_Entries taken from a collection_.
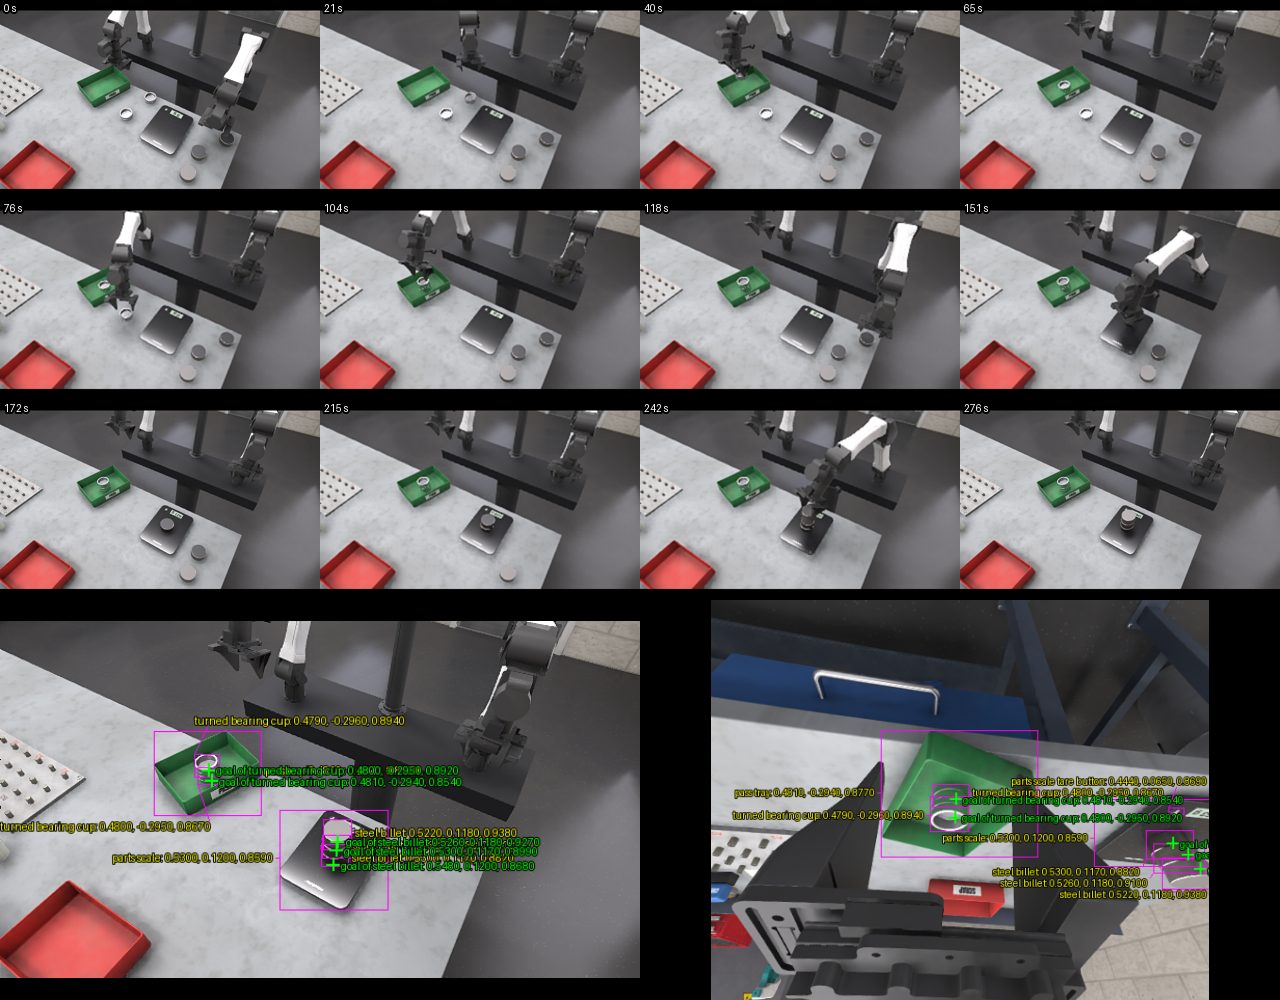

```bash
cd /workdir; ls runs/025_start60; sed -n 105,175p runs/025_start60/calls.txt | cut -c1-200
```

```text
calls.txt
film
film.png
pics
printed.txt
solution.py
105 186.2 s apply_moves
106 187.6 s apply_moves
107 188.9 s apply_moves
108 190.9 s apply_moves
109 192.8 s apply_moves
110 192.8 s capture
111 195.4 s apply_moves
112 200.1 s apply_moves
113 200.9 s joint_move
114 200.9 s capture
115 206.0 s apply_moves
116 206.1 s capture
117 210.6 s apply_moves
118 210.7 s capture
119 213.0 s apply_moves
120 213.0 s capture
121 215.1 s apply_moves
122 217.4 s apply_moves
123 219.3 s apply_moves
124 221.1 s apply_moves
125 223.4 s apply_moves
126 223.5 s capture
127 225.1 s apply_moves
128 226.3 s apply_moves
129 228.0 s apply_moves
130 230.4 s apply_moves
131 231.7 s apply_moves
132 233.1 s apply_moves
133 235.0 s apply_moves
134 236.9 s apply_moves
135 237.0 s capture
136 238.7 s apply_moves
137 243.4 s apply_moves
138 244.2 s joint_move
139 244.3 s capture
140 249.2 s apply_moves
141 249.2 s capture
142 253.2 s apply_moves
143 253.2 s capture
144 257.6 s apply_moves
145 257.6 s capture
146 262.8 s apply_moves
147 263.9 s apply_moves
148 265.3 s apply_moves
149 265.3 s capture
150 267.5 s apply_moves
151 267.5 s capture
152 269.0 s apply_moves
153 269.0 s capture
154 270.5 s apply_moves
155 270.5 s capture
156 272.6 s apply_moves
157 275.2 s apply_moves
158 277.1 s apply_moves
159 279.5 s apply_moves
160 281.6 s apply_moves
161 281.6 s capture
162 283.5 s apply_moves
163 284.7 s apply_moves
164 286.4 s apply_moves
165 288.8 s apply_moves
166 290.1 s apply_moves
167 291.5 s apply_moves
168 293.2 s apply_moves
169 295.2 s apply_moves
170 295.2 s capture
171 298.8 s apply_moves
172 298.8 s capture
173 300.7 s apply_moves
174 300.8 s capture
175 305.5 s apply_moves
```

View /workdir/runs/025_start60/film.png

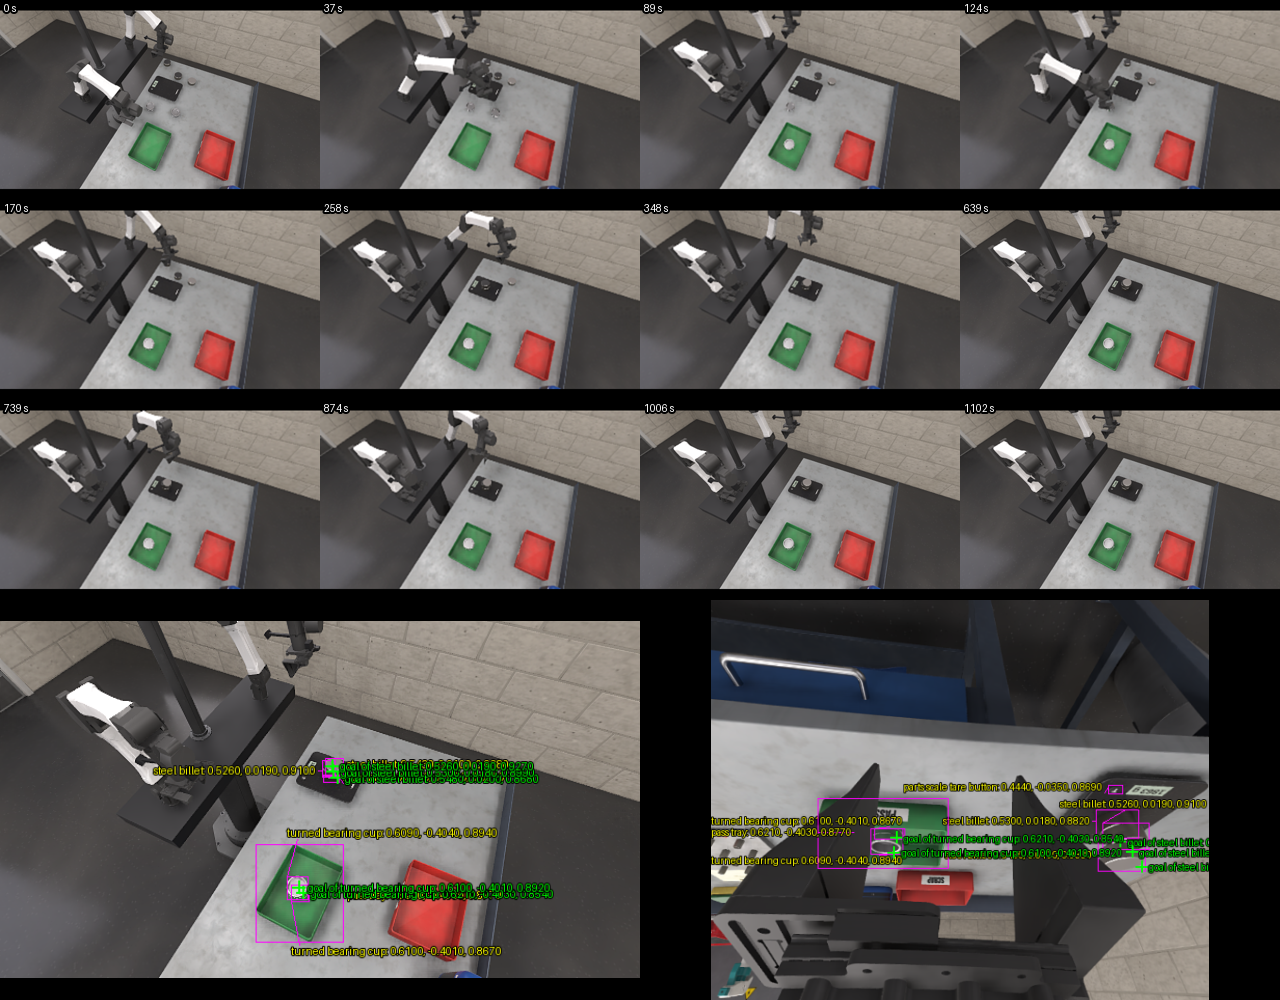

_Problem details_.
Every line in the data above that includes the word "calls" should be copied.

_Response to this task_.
cd /workdir; ls runs/025_start60; sed -n 105,175p runs/025_start60/calls.txt | cut -c1-200
calls.txt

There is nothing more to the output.